本発明のマスキング材およびこれを備えるマスキング部材は、塗装作業やめっき作業などにおけるマスキングに好適に用いられる。

Claims (16)

  1. アミン系架橋剤に基づく架橋構造を有するアクリルゴムおよび磁性体を含有し、前記磁性体の含有量は前記アクリルゴム100質量部に対して10体積部以上80体積部以下であることを特徴とするマスキング材。
  2. 180℃環境下での積算時間が13時間であるときのショアD硬度が10〜40である、請求項1に記載のマスキング材。
  3. 前記アクリルゴムは、(メタ)アクリル酸アルコキシアルキルエステルに由来する構成単位を有する重合体を含む、請求項1または2に記載のマスキング材。
  4. 前記アクリルゴムは、(メタ)アクリル酸アルキルエステルに由来する構成単位および(メタ)アクリル酸アルコキシアルキルエステルに由来する構成単位を有する共重合体を含む、請求項1から3のいずれか一項に記載のマスキング材。
  5. 老化防止剤を含有する、請求項1から4のいずれか一項に記載のマスキング材。
  6. 厚み1mmのシート状に成型した際に、ガーレ法により測定した剛軟度が6.0N以下である、請求項1から5のいずれか一項に記載のマスキング材。
  7. 破断強度が2MPa以上20MPa以下である、請求項1から6のいずれか一項に記載のマスキング材。
  8. 厚み1mmのシート状に成型したマスキング材を、20mm/分で延伸したときの破断伸度が50%以上である、請求項1から7のいずれか一項に記載のマスキング材。
  9. 前記マスキング材は被マスキング部に付着した状態で加熱処理が施されるものであって、前記マスキング材に含有される前記磁性体は前記加熱処理における加熱温度よりも高いキュリー温度を有する強磁性体からなる、請求項1から8のいずれか一項に記載のマスキング材。
  10. 前記加熱処理に先立って、前記被マスキング部材に塗装処理が施される、請求項9に記載のマスキング材。
  11. 請求項1から10のいずれか一項に記載されるマスキング材を形成するための組成物を成形加工して、前記アミン系架橋剤の架橋反応が進行する前の状態にある成形品を得て、得られた前記成形品を加熱することにより前記成形品に含まれる前記アミン系架橋剤の架橋反応を進行させて、前記アミン系架橋剤に基づく架橋構造を有する前記アクリルゴムを含有するマスキング材を形成することを特徴とするマスキング材の製造方法。
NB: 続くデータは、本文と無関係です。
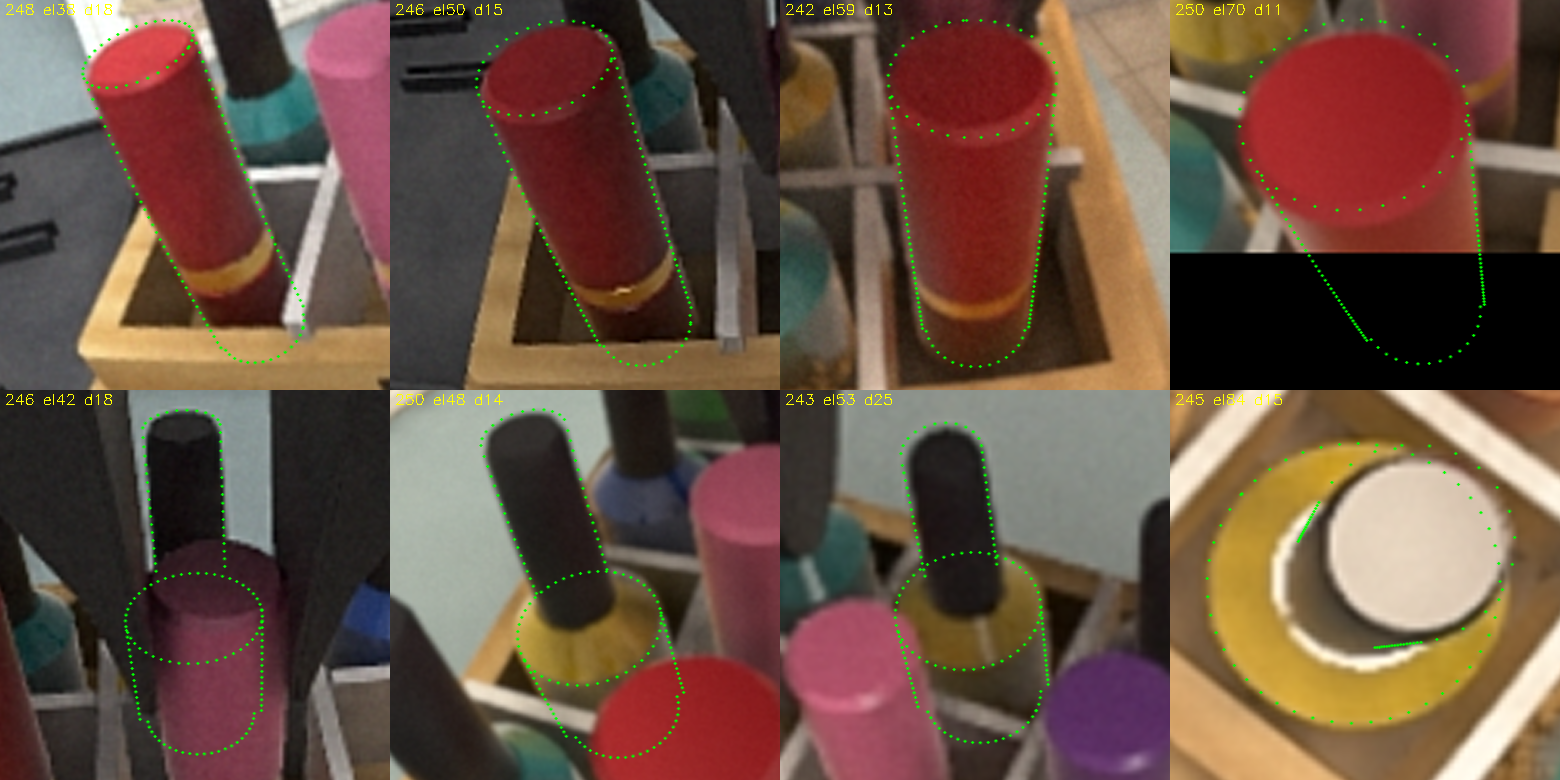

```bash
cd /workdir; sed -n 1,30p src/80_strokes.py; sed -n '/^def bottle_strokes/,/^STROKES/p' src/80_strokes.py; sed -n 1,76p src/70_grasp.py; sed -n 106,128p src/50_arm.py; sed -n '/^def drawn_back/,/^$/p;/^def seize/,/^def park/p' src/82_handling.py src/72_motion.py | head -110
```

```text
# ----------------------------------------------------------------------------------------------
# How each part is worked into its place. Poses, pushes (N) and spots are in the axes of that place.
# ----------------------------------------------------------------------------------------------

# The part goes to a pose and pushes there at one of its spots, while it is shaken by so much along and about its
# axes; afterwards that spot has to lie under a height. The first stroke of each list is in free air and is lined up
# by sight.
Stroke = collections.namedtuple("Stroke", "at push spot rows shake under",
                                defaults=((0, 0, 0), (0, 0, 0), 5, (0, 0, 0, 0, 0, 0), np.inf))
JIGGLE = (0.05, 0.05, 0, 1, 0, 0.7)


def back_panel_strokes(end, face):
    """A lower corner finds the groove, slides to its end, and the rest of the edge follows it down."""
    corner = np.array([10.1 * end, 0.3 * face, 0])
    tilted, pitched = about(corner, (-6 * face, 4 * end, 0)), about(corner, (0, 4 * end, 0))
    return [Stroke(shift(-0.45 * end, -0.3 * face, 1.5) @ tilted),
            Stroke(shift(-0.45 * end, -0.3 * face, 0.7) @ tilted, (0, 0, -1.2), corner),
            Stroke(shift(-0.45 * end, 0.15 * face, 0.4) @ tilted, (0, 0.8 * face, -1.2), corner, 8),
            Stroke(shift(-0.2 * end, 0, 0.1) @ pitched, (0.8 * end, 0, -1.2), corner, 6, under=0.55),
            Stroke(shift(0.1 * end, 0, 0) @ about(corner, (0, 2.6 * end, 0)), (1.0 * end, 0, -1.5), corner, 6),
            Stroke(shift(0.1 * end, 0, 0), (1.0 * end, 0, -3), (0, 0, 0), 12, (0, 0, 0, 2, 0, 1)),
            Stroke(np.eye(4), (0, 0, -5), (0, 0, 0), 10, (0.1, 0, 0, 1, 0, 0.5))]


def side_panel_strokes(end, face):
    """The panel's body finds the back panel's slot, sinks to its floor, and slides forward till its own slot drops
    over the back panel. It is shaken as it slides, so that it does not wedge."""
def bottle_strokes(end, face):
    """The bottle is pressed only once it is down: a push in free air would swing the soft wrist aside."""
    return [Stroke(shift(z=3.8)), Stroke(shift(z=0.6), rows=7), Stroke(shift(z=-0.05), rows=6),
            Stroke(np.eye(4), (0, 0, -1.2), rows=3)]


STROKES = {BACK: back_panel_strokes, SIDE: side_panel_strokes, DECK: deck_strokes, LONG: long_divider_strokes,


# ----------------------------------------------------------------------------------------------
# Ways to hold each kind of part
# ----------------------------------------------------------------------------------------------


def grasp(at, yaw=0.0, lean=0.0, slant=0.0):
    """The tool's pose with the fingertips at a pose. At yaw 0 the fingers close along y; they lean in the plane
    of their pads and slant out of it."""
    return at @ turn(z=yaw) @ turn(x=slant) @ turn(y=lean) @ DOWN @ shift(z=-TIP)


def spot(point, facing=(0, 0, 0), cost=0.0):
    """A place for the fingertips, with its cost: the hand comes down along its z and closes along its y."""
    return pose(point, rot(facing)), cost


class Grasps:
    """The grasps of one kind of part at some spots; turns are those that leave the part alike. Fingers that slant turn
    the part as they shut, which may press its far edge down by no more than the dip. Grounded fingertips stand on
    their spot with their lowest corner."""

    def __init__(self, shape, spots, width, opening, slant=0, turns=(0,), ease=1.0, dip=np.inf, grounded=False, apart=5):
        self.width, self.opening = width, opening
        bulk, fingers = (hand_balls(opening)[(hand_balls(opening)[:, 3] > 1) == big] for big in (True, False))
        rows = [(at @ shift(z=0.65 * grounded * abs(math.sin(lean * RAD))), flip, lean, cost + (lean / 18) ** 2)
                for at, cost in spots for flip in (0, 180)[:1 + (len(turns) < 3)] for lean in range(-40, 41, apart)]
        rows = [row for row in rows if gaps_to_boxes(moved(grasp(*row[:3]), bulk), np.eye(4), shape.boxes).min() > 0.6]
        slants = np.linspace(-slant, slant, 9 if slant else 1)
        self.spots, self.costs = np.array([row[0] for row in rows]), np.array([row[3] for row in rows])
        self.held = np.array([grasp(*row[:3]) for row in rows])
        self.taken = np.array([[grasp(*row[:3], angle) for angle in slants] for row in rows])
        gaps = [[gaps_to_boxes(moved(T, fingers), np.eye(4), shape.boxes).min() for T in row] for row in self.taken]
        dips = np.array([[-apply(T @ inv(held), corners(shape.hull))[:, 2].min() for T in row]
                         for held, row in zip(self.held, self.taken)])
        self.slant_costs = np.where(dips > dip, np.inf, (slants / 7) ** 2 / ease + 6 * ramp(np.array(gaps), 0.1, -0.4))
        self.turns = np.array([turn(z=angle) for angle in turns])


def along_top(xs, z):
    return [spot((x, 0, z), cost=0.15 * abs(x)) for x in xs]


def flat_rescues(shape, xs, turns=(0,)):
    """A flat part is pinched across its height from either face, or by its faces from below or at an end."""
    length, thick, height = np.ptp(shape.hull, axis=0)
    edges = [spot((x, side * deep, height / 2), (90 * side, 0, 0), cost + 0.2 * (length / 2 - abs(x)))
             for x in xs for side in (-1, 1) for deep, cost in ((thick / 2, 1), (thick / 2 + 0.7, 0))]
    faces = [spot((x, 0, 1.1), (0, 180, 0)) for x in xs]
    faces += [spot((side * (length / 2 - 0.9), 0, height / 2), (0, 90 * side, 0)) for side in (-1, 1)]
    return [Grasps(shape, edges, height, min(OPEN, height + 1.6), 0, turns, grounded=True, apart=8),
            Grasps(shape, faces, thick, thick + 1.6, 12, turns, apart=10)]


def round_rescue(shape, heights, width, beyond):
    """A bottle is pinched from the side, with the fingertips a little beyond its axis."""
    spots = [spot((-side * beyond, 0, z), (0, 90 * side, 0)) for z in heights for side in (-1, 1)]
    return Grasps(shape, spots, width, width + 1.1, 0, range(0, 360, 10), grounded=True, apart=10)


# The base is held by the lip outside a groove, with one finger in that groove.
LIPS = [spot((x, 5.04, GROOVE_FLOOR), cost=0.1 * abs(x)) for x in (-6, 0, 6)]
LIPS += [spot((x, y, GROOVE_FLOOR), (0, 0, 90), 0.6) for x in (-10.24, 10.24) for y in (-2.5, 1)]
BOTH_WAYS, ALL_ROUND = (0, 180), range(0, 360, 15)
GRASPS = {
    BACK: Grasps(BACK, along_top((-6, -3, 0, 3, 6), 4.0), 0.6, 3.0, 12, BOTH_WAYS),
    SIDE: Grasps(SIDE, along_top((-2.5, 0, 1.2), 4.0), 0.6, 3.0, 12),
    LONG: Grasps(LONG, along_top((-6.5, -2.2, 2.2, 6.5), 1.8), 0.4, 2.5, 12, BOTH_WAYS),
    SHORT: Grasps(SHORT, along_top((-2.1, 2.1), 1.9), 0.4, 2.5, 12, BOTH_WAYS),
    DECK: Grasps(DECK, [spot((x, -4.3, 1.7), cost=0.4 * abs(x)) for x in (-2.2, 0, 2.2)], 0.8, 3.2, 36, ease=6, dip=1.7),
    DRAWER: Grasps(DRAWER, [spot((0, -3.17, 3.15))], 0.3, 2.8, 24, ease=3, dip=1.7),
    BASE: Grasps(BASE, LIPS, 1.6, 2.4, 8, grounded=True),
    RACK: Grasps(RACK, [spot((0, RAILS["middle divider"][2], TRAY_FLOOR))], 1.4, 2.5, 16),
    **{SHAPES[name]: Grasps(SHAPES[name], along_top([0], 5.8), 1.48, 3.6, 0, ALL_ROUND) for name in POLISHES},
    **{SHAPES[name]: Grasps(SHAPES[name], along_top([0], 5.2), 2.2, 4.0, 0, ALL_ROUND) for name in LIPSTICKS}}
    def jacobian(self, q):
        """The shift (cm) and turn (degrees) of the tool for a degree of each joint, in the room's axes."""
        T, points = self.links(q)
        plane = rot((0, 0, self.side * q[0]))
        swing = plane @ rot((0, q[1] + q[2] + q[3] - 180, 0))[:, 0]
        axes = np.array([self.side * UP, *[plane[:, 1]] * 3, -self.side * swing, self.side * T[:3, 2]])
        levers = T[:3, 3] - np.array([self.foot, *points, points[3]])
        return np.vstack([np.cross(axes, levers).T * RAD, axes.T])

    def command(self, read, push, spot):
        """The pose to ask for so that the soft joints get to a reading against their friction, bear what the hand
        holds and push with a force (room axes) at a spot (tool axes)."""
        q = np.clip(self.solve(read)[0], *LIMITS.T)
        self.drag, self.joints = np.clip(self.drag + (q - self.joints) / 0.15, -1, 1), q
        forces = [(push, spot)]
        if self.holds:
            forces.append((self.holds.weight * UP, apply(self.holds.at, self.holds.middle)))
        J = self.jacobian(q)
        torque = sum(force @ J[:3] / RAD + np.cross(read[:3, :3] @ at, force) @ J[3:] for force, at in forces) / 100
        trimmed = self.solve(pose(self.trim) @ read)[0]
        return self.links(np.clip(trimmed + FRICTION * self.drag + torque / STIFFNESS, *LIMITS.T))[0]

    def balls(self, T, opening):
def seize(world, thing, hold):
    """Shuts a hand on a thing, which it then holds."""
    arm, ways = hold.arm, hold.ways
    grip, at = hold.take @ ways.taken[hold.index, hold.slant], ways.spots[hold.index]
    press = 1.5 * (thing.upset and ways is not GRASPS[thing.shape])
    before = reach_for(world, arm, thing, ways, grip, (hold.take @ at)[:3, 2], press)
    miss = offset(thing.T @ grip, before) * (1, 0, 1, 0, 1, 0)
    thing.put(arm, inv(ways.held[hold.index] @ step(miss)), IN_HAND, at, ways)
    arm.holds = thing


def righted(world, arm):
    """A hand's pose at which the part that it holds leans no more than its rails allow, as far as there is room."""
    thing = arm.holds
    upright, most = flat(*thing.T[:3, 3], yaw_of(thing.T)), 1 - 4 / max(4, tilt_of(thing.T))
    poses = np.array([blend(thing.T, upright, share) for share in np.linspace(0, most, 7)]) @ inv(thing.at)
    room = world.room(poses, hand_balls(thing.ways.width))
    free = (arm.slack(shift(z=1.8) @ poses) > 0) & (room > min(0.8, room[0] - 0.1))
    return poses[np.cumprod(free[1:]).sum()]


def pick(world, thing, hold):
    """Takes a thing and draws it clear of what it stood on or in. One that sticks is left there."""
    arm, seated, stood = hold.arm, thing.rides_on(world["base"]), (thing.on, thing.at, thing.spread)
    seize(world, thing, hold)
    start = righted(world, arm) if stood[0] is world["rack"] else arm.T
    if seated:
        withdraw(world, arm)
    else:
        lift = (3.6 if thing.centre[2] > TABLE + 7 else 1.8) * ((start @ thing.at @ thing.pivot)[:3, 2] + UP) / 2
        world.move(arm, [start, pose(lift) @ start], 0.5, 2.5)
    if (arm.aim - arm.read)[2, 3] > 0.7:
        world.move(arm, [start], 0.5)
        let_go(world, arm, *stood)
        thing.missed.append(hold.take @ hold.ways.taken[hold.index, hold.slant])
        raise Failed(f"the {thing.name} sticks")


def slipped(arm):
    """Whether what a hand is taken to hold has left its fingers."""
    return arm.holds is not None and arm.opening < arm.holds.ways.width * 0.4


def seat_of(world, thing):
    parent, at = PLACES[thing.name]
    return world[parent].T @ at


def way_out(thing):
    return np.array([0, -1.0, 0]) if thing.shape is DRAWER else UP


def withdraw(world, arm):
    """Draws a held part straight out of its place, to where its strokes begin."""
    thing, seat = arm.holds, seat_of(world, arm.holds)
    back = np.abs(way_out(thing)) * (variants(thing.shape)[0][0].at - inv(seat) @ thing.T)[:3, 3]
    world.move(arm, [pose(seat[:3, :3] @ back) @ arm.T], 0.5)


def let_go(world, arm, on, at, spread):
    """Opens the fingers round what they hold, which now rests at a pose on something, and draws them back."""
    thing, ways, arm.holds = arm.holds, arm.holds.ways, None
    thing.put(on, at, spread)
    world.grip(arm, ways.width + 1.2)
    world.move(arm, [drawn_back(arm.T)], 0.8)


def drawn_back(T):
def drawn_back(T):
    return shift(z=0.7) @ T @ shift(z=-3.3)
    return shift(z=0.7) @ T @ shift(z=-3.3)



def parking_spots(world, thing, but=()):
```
  12. 前記成形品を加熱する際の加熱温度T(単位:℃)と前記マスキング材を使用する際に前記マスキング材が受ける最高加熱温度T(単位:℃)とは下記式を満たす、請求項11に記載の製造方法。
    >T−30℃
  13. 被マスキング部に接するためのマスキング面を少なくとも一つ有するマスキング部材であって、前記マスキング部材は請求項1から10のいずれか一項に記載されるマスキング材からなることを特徴とするマスキング部材。
  14. 被マスキング部に接するためのマスキング面を少なくとも一つ有するマスキング部材であって、前記マスキング部材は請求項1から10のいずれか一項に記載されるマスキング材を備え、前記マスキング面は前記マスキング材により構成されることを特徴とするマスキング部材。
  15. 請求項13または14に記載されるマスキング部材における前記マスキング面を、被マスキング部材の被マスキング部に接触させて、前記マスキング部材を前記被マスキング部材に装着することを特徴とするマスキング方法。
  16. 請求項15に記載されるマスキング方法を行うことにより得られた前記マスキング材が装着された前記被マスキング部材からなる被塗装体に前記塗料を付着させ、前記被塗装体に付着した前記塗料から前記被塗装体の表面に塗膜を形成し、前記被塗装体から前記マスキング材を取り外し、前記被マスキング部材の被マスキング部に塗膜が形成されていない部分を有してなる塗装部材を得ることを特徴とする塗装部材の製造方法。